With reference to the farmer-owner His Lordship stated:

If he intended to remain, he is disturbed by being obliged to sell against his will, and I can see no reason why he should not be compensated under r. (6) on this account.

His Lordship interpreted the right to compensation for disturbance as being a right not directly based on the “Value of the land” but being a consequence flowing from the taking and applicable whatever the use to which the land was put and whatever valuation standard is applied. The dissent of course assumes a demonstration by the owner that disturbance costs were in fact incurred upon the taking.

The decision of the majority in the Horn case was not met by overwhelming support in either the legal writings of the day or in subsequent expropriation proceedings.
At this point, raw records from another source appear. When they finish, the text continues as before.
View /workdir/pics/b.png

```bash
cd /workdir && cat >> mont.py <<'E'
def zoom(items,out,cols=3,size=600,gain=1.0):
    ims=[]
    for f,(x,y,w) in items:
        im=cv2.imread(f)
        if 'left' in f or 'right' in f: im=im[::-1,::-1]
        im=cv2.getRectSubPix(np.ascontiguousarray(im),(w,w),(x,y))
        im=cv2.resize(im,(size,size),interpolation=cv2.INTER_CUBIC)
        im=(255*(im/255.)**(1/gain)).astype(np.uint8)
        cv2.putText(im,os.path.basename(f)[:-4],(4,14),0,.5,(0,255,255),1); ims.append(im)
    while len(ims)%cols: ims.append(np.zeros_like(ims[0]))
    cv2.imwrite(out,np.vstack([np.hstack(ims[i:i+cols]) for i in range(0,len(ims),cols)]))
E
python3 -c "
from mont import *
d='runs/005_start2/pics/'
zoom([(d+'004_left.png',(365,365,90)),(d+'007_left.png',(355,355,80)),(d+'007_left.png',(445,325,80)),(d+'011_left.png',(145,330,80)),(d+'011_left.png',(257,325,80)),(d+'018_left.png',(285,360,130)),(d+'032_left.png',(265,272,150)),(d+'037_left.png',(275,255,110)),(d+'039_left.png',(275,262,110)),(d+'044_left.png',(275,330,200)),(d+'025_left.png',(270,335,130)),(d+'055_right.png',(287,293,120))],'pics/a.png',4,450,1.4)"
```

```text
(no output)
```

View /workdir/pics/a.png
Writing with reference to this case, R.E. Megarry, now Vice-Chancellor of the High Court of Judicature of England, had this to say [(1942) 58 L.Q.R. 29, at p. 30]:

All that can be done is to express the hope that the dilemma upon which the majority sought to impale the claimant will not survive the robust touch of the House of Lords and that the view so clearly expressed by Goddard L.J. will ultimately be upheld as being not merely good sense but also good law.

[Page 1142]

(Vide also (1969) 47 Can. Bar Rev. 278, John W. Morden, now Morden J.A. of the Ontario Court of Appeal.) At least one Canadian Court has expressly refused to follow the Horn decision. In Re Coquitlam School District No. 43 Expropriation[16], Brown J. awarded disturbance costs together with a sum representing the market value of the land at its highest and best use. It is clear that he did so only after first holding that this value of the land far exceeded the value at its actual user. In addition, the Appellate Division of the Alberta Supreme Court in Re Powlan and City of Calgary[17] awarded the applicant $5,000 “for the expense and inconvenience of moving” and as well, a sum representing the market value of the land on the basis of its highest and best use. Again it is clear that this amount far exceeded the value of the land as a residence and small proprietorship.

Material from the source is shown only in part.